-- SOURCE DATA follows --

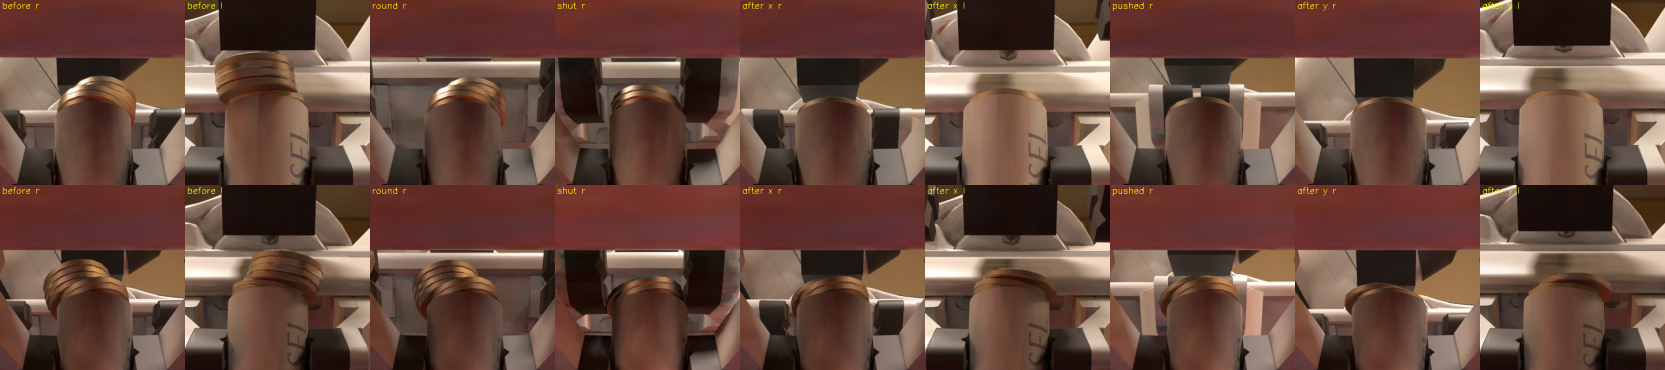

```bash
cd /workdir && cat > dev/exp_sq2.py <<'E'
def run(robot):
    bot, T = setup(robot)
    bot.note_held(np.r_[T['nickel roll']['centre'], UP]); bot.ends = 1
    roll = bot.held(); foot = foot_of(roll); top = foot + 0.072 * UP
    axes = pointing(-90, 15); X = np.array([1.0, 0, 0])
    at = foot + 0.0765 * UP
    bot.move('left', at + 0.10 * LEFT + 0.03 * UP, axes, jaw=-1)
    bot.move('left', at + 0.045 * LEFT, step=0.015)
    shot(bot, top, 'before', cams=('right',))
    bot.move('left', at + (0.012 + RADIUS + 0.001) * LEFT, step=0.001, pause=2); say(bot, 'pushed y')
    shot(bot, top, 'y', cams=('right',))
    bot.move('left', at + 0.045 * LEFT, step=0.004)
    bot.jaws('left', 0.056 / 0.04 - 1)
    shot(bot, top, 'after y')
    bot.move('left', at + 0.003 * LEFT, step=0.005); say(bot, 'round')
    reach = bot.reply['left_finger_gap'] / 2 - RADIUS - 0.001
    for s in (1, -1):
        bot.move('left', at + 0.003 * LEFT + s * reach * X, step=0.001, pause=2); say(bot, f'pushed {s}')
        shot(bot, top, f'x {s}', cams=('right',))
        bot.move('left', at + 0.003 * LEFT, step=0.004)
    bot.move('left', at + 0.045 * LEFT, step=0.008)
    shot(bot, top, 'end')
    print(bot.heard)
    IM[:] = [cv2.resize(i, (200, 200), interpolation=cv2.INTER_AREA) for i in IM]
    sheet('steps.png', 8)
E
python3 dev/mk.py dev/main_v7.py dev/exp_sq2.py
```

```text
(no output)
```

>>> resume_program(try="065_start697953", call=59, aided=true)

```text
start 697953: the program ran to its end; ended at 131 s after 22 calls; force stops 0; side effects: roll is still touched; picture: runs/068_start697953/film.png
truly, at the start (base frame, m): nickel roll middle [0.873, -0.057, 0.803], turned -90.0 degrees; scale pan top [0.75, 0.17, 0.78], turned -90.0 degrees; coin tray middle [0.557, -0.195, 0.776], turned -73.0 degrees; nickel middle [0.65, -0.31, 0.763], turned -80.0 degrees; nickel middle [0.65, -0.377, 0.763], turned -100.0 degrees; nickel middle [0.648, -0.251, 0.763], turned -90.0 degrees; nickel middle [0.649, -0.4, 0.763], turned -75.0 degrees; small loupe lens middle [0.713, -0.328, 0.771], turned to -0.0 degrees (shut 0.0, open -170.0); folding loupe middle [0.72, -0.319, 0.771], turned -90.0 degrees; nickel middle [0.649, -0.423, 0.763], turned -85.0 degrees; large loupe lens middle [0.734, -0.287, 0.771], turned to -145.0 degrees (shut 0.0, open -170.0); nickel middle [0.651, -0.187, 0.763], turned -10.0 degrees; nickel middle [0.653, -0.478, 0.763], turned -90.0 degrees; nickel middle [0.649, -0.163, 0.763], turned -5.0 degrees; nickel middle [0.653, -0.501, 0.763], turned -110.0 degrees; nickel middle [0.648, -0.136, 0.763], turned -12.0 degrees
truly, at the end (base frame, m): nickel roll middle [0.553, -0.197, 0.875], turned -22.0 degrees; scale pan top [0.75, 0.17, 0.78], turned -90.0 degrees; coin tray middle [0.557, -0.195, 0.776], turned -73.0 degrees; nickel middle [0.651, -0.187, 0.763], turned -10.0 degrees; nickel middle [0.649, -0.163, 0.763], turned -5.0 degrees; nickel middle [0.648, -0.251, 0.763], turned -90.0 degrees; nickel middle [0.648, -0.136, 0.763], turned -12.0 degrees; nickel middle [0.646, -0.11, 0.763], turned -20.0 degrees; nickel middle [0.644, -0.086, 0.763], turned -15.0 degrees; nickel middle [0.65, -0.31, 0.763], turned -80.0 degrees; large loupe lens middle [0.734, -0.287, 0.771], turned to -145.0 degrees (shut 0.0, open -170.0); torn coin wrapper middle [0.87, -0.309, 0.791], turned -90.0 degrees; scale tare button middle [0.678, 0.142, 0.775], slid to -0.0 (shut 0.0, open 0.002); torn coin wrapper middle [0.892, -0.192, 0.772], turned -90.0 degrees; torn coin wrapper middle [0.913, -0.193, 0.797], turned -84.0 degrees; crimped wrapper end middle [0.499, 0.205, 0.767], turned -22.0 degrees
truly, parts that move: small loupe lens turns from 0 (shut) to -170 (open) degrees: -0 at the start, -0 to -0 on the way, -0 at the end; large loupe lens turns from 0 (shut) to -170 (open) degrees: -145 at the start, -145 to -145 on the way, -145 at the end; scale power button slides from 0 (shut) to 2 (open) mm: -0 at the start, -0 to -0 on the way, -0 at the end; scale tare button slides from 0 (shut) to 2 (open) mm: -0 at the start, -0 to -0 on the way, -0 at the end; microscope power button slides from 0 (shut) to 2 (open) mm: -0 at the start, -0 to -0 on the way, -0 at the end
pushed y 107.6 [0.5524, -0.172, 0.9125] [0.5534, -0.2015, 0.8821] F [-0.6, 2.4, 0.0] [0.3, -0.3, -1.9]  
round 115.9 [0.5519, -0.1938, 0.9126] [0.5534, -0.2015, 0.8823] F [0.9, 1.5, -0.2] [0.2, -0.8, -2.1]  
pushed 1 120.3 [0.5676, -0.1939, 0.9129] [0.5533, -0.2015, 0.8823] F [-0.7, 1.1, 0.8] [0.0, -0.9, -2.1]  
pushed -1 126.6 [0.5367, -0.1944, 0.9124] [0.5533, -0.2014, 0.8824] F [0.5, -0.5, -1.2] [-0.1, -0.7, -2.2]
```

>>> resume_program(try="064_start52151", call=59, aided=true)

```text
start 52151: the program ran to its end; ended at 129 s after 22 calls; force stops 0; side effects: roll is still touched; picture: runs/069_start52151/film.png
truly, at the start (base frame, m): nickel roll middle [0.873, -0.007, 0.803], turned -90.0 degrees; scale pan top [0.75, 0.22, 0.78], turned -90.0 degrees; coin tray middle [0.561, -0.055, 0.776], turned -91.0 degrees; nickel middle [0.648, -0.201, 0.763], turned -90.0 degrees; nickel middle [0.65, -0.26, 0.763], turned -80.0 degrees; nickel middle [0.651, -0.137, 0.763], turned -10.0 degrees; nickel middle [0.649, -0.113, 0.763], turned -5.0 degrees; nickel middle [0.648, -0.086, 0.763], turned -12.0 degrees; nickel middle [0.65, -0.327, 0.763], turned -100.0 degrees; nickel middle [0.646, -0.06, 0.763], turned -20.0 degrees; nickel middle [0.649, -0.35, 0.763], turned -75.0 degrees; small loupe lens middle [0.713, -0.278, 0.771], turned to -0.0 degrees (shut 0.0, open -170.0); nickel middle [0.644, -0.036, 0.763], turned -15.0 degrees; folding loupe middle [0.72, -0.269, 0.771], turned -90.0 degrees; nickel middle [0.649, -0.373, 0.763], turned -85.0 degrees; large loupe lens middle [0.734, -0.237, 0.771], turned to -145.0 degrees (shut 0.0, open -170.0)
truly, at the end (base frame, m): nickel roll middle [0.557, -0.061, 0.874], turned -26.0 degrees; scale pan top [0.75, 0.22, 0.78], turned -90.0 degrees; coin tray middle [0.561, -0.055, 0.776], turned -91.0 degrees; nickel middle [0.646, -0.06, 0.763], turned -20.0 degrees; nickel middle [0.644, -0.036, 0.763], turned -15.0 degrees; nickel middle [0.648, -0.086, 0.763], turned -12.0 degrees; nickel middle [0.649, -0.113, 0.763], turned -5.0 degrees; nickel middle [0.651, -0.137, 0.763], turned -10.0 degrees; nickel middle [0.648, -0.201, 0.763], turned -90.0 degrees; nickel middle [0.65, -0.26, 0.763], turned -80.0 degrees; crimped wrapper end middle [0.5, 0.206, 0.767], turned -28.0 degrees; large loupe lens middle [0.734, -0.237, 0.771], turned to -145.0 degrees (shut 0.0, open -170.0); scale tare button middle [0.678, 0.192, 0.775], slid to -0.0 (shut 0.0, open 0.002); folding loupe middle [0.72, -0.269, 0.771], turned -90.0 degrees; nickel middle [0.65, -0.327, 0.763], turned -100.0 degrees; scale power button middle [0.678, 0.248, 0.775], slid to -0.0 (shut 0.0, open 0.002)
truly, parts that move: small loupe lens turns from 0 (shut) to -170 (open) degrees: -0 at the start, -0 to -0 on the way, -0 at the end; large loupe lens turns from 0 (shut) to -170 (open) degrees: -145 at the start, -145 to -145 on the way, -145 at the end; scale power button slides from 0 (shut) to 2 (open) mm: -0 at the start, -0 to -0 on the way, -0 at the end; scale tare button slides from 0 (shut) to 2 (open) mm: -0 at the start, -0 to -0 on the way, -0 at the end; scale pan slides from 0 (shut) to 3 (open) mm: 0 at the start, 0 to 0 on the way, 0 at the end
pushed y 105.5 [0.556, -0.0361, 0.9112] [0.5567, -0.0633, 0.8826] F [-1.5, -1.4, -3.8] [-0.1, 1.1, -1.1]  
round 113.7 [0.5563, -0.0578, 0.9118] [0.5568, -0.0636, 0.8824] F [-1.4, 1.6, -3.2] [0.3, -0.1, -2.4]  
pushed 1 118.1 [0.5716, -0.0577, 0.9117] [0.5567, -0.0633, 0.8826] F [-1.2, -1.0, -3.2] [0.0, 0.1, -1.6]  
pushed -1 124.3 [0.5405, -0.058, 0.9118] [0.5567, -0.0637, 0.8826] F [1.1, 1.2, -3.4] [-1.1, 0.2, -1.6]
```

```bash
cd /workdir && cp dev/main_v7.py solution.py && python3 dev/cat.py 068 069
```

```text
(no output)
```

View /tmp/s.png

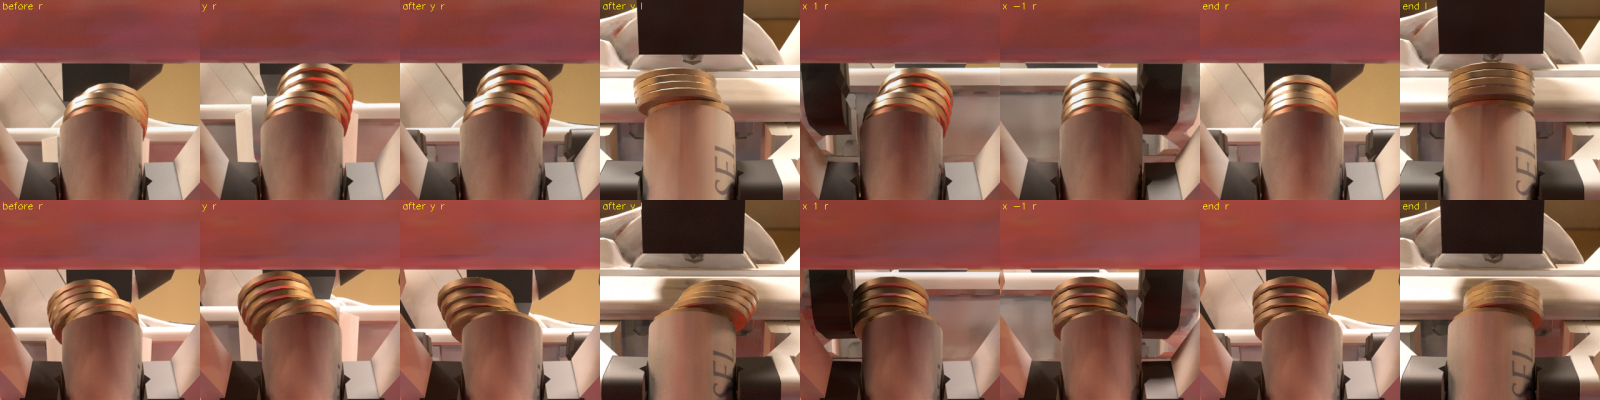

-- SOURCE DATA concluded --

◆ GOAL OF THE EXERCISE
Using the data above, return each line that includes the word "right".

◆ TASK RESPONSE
    shot(bot, top, 'before', cams=('right',))
    shot(bot, top, 'y', cams=('right',))
        shot(bot, top, f'x {s}', cams=('right',))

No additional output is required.